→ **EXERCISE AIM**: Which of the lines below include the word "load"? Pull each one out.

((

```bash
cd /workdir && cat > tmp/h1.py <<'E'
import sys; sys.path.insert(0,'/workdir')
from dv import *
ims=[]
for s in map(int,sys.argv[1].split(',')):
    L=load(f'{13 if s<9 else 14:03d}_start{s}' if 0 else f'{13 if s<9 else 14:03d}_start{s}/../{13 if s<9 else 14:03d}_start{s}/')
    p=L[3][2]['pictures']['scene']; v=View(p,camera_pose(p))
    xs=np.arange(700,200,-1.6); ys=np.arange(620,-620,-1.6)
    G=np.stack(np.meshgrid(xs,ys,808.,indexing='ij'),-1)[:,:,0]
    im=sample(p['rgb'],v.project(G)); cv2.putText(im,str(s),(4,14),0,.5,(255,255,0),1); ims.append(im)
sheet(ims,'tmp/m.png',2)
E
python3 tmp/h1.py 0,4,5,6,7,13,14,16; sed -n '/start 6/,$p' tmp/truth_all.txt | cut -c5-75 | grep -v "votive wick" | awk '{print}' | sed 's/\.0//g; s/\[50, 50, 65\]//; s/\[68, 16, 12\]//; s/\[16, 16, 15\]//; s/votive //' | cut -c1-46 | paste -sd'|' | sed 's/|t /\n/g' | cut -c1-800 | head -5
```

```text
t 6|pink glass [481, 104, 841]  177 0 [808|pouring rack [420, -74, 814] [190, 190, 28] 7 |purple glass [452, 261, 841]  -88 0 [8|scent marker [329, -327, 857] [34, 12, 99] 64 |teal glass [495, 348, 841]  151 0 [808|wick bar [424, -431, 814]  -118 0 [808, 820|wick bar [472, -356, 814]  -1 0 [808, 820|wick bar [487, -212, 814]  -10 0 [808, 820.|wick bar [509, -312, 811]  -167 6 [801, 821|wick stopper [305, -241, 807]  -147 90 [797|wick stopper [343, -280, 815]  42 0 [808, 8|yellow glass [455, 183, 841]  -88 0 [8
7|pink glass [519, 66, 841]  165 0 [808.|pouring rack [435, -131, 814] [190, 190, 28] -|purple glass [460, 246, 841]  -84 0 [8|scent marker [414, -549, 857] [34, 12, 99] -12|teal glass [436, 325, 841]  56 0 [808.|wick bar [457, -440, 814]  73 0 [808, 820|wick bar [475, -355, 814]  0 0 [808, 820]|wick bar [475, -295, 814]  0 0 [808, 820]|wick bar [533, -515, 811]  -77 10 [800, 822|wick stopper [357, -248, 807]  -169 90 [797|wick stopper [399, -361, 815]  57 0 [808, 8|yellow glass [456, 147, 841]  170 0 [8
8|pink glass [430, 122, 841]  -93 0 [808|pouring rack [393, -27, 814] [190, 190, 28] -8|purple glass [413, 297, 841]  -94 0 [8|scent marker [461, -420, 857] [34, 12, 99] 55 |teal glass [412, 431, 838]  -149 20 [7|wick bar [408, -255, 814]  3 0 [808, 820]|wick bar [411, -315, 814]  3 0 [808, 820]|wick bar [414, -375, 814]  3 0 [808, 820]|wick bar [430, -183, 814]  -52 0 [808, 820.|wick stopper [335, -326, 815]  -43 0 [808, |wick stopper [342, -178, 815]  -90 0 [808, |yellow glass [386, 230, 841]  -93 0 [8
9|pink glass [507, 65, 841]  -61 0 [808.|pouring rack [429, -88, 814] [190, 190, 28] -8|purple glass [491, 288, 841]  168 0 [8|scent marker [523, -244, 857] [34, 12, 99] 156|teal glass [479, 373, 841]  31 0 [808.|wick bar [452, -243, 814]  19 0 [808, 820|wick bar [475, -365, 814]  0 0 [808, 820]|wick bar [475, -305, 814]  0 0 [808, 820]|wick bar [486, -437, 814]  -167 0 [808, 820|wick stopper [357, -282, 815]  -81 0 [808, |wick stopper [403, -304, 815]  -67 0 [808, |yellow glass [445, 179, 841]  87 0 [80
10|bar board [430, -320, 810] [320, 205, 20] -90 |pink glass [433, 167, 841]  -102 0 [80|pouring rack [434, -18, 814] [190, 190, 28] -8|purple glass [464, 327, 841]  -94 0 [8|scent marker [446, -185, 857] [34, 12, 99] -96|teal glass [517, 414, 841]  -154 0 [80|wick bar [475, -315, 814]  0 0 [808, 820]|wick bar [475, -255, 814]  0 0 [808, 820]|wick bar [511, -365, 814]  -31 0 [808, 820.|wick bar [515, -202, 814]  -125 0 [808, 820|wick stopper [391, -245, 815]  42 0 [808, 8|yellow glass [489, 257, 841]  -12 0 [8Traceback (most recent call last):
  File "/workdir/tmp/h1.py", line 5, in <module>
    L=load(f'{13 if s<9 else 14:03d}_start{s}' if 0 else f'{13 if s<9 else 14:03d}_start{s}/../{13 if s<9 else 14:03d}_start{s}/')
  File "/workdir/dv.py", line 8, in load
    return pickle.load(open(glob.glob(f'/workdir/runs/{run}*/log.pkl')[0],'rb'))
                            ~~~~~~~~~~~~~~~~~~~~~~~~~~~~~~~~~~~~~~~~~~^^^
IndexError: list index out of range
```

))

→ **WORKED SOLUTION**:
    L=load(f'{13 if s<9 else 14:03d}_start{s}' if 0 else f'{13 if s<9 else 14:03d}_start{s}/../{13 if s<9 else 14:03d}_start{s}/')
    L=load(f'{13 if s<9 else 14:03d}_start{s}' if 0 else f'{13 if s<9 else 14:03d}_start{s}/../{13 if s<9 else 14:03d}_start{s}/')
  File "/workdir/dv.py", line 8, in load
    return pickle.load(open(glob.glob(f'/workdir/runs/{run}*/log.pkl')[0],'rb'))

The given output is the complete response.